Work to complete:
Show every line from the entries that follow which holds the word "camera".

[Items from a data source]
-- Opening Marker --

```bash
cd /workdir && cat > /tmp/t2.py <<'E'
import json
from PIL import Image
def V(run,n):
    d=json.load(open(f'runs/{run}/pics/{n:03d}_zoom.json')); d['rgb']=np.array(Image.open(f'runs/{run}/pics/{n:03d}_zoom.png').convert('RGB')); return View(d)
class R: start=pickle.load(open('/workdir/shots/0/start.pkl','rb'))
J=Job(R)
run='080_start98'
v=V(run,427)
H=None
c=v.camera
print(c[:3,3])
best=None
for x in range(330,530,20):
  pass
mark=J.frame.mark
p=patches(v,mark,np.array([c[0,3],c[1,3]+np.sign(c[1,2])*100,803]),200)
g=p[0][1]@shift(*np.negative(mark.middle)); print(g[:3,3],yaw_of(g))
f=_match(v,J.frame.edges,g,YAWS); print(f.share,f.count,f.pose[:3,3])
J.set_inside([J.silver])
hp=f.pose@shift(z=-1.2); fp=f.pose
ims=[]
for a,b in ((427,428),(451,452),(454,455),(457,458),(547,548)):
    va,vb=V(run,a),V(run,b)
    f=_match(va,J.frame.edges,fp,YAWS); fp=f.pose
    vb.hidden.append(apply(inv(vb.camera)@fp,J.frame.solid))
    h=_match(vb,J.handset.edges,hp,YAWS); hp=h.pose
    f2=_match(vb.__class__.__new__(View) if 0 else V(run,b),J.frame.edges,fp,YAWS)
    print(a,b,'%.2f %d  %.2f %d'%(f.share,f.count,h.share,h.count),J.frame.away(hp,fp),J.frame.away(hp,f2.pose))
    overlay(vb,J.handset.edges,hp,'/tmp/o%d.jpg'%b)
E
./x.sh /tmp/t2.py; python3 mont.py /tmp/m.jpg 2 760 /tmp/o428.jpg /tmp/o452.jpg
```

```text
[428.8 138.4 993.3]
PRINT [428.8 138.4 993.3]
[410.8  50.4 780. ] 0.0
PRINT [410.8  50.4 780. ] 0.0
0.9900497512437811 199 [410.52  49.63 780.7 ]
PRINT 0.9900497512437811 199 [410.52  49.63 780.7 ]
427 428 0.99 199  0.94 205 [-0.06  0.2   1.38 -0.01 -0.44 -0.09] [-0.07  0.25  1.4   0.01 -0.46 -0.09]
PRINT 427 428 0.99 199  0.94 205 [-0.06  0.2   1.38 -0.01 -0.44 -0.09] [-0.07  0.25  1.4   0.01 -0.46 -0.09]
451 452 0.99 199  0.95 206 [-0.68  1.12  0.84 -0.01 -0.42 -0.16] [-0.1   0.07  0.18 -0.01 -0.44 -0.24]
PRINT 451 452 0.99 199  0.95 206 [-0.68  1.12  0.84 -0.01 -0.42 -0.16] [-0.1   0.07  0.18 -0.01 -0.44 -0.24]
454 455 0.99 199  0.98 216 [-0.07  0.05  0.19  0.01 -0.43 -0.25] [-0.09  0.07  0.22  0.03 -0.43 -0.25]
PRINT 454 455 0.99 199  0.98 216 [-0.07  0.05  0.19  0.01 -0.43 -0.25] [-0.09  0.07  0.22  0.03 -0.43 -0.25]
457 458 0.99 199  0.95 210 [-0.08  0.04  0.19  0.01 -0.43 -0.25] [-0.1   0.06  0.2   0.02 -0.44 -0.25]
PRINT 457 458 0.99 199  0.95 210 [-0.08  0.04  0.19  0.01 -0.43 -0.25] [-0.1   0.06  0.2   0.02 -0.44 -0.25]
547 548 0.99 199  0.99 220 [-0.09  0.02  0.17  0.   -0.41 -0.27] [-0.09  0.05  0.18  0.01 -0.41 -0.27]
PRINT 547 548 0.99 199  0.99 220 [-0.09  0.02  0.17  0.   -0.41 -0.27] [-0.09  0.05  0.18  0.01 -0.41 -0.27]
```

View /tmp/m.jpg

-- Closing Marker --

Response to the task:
c=v.camera
    vb.hidden.append(apply(inv(vb.camera)@fp,J.frame.solid))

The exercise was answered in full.